In response to criticism levelled at the ‘violence’ the ACTU was quick to condemn and try to assert distance. Jennie George (president of the ACTU and former Communist Party supporter) was making statements that she was confident that the Australian Federal Police would make a report on the event that absolved the ACTU of responsibility. The CFMEU also tried to distance itself from the violence, claiming that they had been giving out their T-shirts to “anyone”. The direct result of these statements was a Sydney Morning Herald front page, McCarthyist investigation revealing (with names and photos) CFMEU paid officials who had been involved in the storming of the doors.

George toed the media line that the violence had harmed the ‘reputation and standing’ of the union movement and blunted its attack against the federal government’s industrial relations policies. George claimed that the movement had been taken back 20 years. Leftists can only wish that this was true - the 70s were pre-Accord and fondly remembered for the militancy and direct actions of unions, the Builders’ Labourers Federation in particular.

In its first official statement since last month’s riot, the 100-plus ACTU Council said it regretted the violence and accepted that the organisation of the rally was inadequate to handle unforeseen events such as the riot, but reaffirmed it was not responsible for the actions of a small minority of protesters:

“The action of these people undermined the collective objectives of the union movement’s campaign against the legislation and caused harm to the reputation and standing of the movement ... Individuals who act outside the collective framework and damage the collective standing of the union movement will receive no support or comfort from the movement.”

In this post-Accord era, the ACTU wants to use demonstrations to create the framework and give legitimacy to its negotiations - adopting a strategy of organising meetings with Howard on the same afternoon as an organised rally. On August 19, Howard cut short the scheduled meeting, saying that he did not think that it was ‘appropriate’ in light of events; that he would not meet under duress.

The ACTU seems to think that the mere physical presence of people at a rally is taking collective action. Its notion of collectivity is an extended form of lobbying - it is not concerned with the politicisation of people at the rally which could occur through mass action, nor was it interested in organising an assault on capital, in whose interests the Liberals are legislating.

Although workers can rally significant power by virtue of their ability to withdraw labour, the ACTU is reluctant to marshal this power. The ACTU is happy to speak of resistance in rhetorical terms; of ‘war’ and ‘blood in the streets’ but its arena of ‘war’ is the courtroom. Workers know whose blood will be on the streets, as the state gears up for increased repression against increasing dissent. The ACTU’s concern to establish credibility and legitimacy has seen it unable to face the reality of its own rhetoric, quick to condemn the August 19 violence and those that participated. The ACTU will clearly not be organising any protest actions again in a hurry, having seen that it cannot effectively control such direct action. The ACTU has little recent experience in organising workers in a political fashion, as August 19 shows. Neither, despite its wishes, can it contain workers forever.
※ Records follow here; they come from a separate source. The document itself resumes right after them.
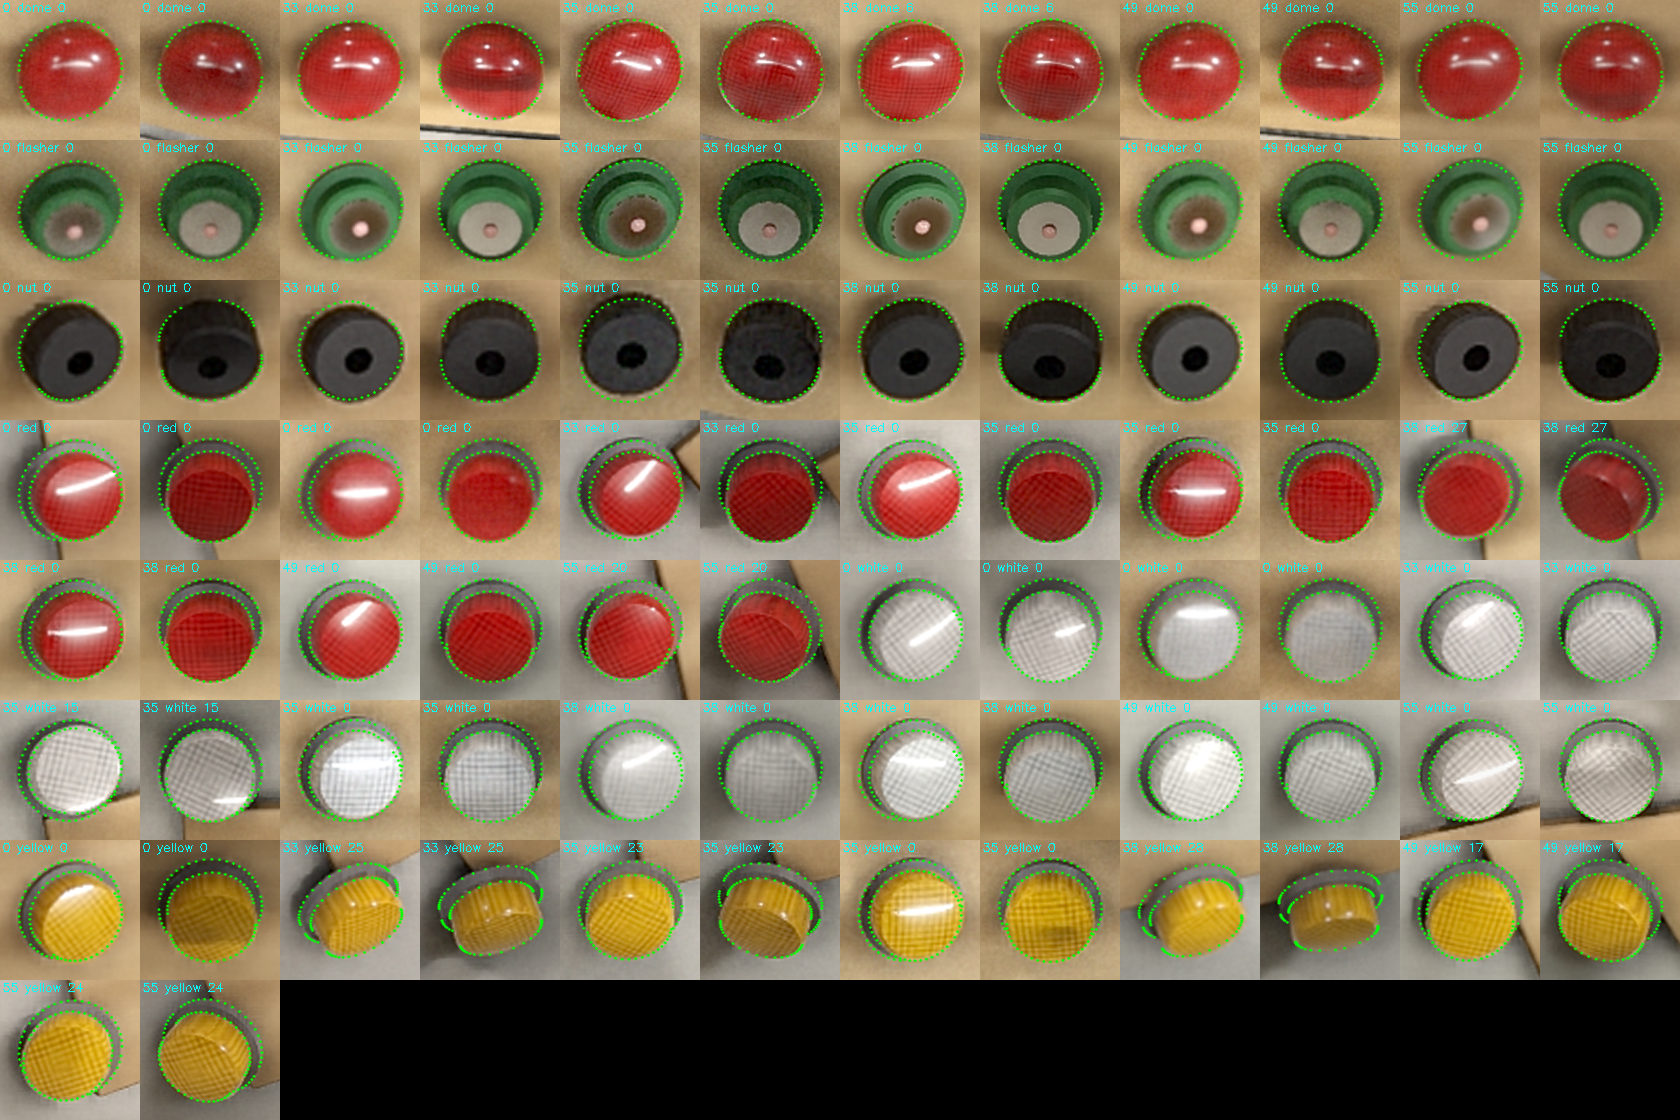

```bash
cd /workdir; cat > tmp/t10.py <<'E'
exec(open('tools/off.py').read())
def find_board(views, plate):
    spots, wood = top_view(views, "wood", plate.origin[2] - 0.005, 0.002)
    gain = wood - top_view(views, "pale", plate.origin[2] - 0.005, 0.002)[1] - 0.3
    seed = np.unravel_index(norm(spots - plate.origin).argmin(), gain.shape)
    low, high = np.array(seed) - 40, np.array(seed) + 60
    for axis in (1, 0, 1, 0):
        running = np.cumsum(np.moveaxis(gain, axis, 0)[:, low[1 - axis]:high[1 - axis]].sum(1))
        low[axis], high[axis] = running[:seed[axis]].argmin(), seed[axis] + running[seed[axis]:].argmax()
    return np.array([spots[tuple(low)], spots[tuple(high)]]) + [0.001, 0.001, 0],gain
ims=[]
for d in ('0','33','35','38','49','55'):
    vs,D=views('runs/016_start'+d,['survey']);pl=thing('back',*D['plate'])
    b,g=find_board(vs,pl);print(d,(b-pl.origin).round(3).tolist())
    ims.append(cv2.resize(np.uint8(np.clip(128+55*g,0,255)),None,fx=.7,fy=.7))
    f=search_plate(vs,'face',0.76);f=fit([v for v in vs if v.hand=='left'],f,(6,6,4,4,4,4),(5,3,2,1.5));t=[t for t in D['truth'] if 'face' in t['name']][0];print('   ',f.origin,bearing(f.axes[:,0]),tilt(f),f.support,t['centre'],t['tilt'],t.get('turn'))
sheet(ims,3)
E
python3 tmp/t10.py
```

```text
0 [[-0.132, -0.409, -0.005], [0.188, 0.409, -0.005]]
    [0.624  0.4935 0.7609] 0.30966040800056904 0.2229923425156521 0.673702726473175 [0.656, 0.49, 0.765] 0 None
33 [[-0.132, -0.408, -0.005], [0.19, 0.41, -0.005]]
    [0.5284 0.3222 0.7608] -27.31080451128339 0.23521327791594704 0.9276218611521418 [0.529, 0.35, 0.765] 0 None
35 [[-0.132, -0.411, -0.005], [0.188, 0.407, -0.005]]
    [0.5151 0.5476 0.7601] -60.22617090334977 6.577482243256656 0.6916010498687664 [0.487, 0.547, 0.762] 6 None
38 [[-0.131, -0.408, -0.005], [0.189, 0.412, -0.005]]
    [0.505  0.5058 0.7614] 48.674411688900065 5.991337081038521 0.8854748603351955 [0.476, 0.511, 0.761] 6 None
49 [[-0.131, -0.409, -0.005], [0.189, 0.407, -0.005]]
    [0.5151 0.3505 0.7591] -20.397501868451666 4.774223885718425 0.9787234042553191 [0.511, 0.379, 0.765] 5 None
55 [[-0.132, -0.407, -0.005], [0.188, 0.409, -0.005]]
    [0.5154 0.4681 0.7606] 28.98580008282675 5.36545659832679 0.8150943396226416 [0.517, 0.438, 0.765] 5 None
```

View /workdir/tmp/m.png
Its response enfeebles the union movement and contributes to the quick and eager erasure of the possibilities of collective action. The fact that a protest planned by Aboriginal activists for the day after the ACTU rally was still going ahead was reported as ‘a story’ in the media all that morning.

The August 19 ‘riot’, like many spontaneous outpourings of anger, was ‘all dressed up with no place to go’. In so far as there is no mass revolutionary Party of the working class in Australia, such events are useful indicators of a resurgence in militancy. However, the reality is that without an organised Party structure, and organisation of labour, this militancy may be confined to isolated events. Damage to the capitalist state is reduced to the spectacle of a few smashed windows.